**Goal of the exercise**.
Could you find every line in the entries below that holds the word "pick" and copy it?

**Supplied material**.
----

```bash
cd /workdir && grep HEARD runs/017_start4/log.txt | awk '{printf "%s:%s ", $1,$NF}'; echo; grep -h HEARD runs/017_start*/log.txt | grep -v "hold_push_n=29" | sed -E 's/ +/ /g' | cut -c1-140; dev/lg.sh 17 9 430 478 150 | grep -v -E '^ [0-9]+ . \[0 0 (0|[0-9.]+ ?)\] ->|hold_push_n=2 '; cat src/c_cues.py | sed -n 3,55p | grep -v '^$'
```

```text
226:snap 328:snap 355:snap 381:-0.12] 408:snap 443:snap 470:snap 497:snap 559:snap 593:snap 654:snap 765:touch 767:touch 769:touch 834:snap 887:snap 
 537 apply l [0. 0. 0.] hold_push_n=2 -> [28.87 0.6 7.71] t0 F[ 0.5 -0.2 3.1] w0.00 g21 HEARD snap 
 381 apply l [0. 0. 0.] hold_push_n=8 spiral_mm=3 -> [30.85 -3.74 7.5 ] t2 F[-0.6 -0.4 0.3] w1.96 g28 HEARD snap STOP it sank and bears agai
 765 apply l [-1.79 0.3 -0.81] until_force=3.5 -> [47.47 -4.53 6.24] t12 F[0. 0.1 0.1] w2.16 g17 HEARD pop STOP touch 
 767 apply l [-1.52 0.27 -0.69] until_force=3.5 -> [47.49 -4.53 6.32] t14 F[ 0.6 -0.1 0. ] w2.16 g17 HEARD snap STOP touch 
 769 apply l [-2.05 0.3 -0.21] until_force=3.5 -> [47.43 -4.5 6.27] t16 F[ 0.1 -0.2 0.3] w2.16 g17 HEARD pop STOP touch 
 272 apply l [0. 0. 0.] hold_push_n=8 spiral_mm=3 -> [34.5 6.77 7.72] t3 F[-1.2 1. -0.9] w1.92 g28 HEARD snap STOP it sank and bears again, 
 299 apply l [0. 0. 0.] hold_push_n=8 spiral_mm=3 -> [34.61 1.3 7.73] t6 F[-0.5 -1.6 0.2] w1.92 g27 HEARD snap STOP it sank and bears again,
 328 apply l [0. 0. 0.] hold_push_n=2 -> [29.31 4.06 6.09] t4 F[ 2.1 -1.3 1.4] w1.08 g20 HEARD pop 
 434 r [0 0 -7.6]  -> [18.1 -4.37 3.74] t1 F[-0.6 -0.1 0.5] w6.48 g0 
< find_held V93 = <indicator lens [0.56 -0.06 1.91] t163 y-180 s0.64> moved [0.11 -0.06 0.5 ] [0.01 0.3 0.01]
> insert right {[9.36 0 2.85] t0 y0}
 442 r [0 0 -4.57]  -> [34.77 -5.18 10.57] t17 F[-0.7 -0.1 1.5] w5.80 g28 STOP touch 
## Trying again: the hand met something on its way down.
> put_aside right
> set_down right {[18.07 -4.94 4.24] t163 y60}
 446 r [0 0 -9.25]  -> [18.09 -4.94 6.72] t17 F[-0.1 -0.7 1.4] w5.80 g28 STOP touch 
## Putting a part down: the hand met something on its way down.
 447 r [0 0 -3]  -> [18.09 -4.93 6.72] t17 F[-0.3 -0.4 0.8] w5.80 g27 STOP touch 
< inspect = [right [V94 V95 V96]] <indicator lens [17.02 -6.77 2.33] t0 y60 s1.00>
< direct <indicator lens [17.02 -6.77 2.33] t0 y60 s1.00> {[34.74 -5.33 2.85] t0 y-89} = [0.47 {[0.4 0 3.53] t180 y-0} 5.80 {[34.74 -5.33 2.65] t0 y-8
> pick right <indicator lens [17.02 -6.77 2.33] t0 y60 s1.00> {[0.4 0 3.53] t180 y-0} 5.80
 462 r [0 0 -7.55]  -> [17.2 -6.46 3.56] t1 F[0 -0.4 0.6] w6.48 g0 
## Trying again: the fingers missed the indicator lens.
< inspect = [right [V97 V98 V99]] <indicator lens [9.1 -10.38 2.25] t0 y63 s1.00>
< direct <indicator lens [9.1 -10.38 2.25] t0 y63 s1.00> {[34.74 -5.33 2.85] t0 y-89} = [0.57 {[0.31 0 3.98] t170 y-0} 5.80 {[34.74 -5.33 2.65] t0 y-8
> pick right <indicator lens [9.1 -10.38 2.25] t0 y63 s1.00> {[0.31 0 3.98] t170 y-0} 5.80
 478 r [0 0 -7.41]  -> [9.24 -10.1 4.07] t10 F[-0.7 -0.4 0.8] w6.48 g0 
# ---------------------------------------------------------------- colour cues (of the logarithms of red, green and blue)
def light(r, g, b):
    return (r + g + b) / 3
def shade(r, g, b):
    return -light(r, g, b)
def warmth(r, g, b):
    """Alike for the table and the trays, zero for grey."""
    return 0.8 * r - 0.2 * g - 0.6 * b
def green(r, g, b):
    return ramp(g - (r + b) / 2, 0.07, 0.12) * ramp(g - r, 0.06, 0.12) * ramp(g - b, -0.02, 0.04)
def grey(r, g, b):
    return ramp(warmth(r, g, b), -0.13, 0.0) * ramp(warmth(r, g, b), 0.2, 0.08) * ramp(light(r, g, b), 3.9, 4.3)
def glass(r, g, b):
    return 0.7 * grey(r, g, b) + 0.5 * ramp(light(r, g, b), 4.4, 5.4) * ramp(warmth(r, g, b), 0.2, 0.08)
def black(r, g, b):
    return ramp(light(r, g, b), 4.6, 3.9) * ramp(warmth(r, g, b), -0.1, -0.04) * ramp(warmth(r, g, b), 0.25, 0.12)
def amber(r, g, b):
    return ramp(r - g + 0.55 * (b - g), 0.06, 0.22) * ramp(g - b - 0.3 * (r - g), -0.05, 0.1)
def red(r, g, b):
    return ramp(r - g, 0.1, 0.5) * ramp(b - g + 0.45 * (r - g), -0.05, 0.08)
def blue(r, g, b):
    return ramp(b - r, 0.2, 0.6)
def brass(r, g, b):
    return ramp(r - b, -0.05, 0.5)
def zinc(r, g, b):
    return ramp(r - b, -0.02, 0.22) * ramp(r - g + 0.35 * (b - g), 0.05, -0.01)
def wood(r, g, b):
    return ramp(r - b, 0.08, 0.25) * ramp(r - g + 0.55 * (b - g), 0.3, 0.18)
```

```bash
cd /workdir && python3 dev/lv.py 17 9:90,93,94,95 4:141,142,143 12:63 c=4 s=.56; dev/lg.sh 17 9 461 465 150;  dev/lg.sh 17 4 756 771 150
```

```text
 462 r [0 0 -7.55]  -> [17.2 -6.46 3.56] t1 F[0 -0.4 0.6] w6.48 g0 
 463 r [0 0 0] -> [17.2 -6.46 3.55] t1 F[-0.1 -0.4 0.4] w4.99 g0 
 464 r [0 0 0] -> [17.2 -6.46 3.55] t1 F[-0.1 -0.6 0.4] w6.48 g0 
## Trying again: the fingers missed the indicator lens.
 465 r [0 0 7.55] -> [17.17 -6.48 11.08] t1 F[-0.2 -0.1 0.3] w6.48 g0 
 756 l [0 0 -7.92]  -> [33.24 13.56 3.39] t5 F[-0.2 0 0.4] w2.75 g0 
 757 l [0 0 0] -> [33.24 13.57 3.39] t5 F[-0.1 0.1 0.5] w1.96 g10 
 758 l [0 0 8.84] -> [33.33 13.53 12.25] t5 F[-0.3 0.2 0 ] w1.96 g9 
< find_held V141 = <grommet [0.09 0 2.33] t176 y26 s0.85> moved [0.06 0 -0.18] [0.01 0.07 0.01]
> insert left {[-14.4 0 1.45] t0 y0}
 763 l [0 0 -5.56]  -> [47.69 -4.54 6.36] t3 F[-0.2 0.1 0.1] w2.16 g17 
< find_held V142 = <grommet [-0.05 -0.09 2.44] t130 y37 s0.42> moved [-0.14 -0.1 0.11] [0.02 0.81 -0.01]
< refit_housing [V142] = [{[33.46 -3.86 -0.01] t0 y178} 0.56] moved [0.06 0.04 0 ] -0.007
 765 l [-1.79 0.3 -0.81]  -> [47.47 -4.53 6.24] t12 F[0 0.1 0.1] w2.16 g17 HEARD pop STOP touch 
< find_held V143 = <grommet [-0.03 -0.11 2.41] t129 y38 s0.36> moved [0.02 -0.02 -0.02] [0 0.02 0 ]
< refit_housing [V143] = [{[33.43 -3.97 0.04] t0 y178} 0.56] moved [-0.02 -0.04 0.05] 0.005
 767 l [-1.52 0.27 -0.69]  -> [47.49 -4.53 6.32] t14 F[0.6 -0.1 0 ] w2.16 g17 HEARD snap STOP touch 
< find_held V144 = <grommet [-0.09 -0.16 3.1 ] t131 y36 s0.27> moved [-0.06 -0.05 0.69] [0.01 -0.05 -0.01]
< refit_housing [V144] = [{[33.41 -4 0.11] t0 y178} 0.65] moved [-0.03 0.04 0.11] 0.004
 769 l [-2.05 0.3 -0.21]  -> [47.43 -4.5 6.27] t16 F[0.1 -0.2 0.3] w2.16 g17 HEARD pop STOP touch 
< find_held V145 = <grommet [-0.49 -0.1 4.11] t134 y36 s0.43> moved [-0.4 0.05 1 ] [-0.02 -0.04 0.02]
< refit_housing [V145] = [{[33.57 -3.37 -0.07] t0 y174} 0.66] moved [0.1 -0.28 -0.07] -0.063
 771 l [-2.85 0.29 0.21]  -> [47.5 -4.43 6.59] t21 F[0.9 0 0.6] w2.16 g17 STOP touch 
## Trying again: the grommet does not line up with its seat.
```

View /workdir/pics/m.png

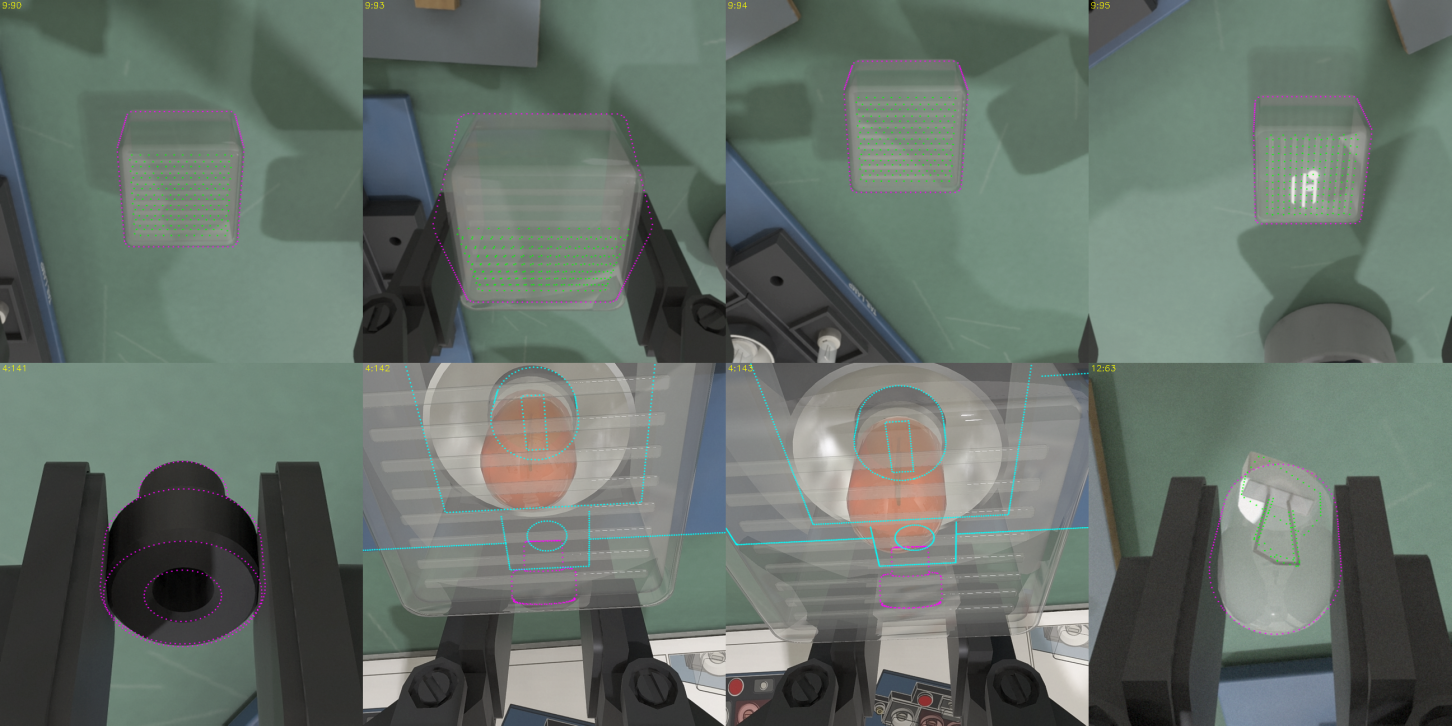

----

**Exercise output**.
> pick right <indicator lens [17.02 -6.77 2.33] t0 y60 s1.00> {[0.4 0 3.53] t180 y-0} 5.80
> pick right <indicator lens [9.1 -10.38 2.25] t0 y63 s1.00> {[0.31 0 3.98] t170 y-0} 5.80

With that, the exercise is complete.